Before Elon Musk’s Tesla cars, electric automobiles roamed the streets of the nation’s capital, President William Howard Taft’s wife drove an electric car. President Woodrow Wilson rode in an electric, and his wife drove one.
By the turn of the 20th century, horseless carriages had replaced horse-drawn carriages in most major American cities. In 1901, an estimated 38 percent of cars in the United States were electric, 40 percent were powered by steam, and 22 percent ran on gasoline. As a result, streets were cleaner and less stinky in many cities. In New York City alone, horses had deposited about 2.5 million pounds of manure daily on the streets.

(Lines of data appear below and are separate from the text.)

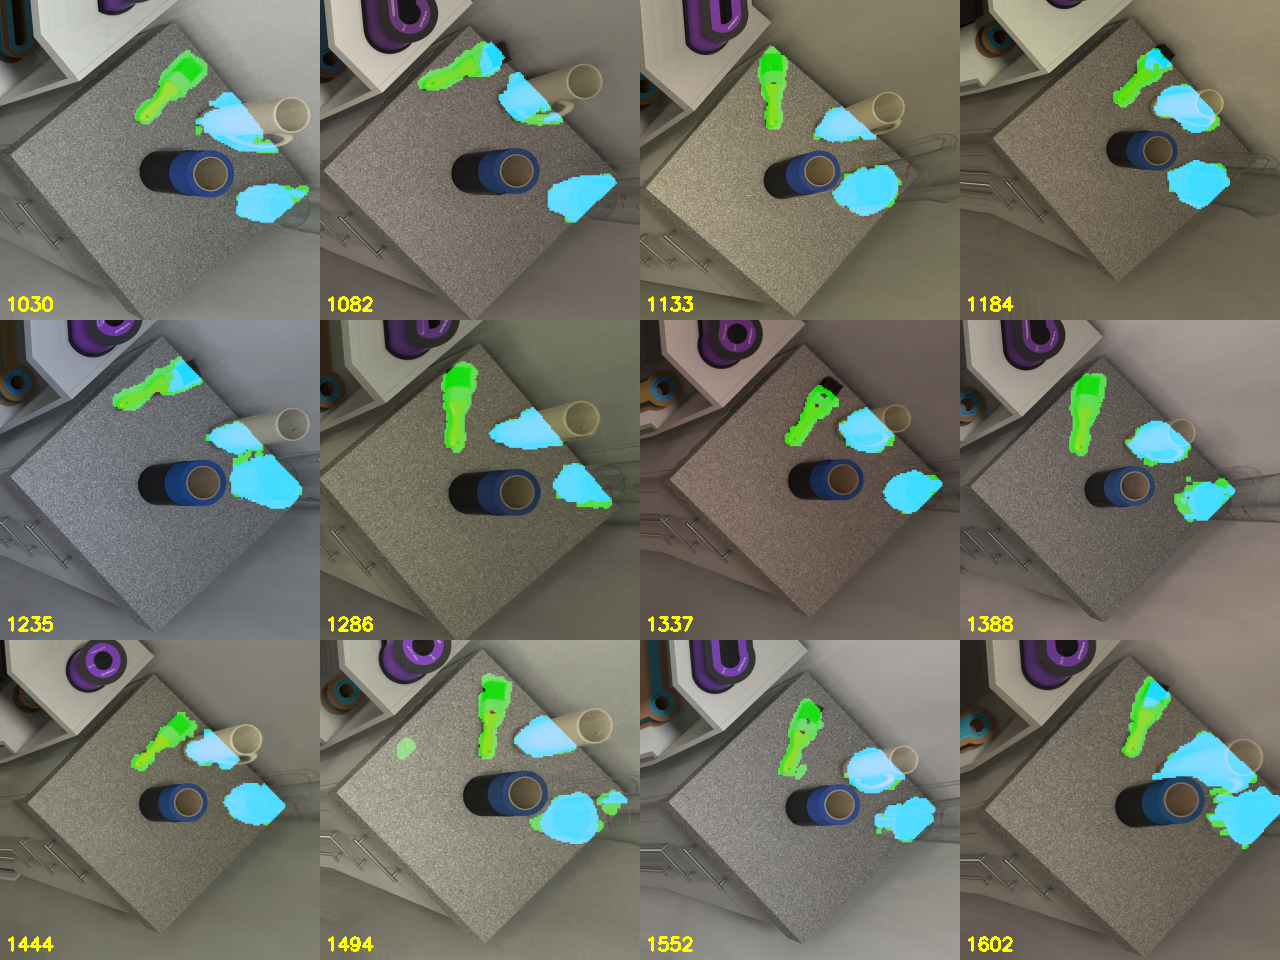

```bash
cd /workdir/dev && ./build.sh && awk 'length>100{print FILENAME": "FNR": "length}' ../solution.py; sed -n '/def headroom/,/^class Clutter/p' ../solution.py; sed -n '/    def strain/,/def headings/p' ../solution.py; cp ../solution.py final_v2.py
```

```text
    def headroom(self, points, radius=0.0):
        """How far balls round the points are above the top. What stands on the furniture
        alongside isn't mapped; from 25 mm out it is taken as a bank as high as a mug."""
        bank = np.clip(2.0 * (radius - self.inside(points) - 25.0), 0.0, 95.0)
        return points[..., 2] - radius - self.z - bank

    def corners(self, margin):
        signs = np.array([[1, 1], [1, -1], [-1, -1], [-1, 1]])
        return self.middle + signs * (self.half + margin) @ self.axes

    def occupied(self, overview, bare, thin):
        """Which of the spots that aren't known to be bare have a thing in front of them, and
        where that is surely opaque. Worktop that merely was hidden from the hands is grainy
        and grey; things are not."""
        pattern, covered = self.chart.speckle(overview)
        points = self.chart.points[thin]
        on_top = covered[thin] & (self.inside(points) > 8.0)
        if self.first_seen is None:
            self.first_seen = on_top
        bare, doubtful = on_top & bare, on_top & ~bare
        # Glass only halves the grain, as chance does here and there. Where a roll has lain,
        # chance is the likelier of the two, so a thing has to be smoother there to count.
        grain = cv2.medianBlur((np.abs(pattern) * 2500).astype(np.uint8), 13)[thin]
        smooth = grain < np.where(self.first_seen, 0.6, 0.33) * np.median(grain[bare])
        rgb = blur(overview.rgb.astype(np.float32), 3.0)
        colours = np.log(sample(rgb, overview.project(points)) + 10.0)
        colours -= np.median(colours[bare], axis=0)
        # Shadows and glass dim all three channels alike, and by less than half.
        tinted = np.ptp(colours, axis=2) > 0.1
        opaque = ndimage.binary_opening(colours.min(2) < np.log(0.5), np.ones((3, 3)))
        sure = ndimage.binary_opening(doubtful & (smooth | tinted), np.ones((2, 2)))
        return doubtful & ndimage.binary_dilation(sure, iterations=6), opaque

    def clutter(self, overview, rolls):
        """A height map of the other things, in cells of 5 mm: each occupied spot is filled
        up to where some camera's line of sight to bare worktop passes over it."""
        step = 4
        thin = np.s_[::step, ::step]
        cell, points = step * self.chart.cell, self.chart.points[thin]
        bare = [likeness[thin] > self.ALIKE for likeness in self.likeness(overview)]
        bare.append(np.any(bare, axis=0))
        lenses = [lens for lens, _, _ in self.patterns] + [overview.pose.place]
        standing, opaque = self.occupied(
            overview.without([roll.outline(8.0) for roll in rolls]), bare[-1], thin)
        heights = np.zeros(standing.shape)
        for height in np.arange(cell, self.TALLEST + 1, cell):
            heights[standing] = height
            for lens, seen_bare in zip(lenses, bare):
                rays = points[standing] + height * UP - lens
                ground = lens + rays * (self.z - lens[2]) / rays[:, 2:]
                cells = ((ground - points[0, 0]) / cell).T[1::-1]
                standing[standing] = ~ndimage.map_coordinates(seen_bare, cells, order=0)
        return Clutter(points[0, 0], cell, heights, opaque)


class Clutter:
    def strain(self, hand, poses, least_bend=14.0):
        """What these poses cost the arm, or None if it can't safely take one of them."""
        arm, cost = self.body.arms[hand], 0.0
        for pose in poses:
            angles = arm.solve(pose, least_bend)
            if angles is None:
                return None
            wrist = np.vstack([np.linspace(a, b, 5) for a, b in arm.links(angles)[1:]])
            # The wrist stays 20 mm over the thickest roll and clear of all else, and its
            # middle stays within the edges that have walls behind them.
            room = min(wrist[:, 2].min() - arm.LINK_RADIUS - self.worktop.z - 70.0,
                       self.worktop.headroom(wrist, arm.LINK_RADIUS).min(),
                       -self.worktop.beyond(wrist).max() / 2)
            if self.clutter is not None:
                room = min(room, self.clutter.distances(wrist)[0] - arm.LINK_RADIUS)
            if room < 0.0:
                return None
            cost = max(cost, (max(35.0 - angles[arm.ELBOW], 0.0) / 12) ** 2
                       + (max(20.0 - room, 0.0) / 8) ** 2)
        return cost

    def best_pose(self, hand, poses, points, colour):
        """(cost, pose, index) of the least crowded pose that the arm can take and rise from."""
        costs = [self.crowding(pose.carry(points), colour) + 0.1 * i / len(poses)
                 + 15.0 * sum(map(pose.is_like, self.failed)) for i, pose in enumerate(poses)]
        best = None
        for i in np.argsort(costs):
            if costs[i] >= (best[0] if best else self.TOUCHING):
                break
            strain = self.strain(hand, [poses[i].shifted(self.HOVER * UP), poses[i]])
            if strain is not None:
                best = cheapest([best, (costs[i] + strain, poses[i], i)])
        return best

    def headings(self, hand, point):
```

By 1915, Washington had 1,325 electric cars, about the same number as Detroit. This ranked behind Chicago with 4,000 electrics and New York with 3,200. In Washington, “the automotive public has had an awakening and has found that the modern electric car truly is an eye-opener,” said W.R. Emerson of Emerson & Orma, the local dealership for an Anderson Electric Car Co. model called the Detroit Electric.
Women were the driving force behind electric cars. The electrics were cleaner, quieter, and easier to drive than steamers, especially gasoline cars, which spewed smelly fumes and had to be started with a hand crank. Denver socialite Margaret Whitehead drove a Fritsche Electric because, she said, a lady “can wear the most perishable and delicately hued gown she possesses, and the daintiest of footwear without giving a thought, for when she arrives at her destination, she is unsullied, and her coiffure is as unruffled as when she left the house.”
The electric car burst onto the scene in the late 1800s and early 1900s. In 1899 and 1900, electric vehicles outsold all other types of cars. In fact, 28 percent of all 4,192 cars produced in the US in 1900 were electric, according to the American Census. Sales of electric cars peaked in the early 1910s.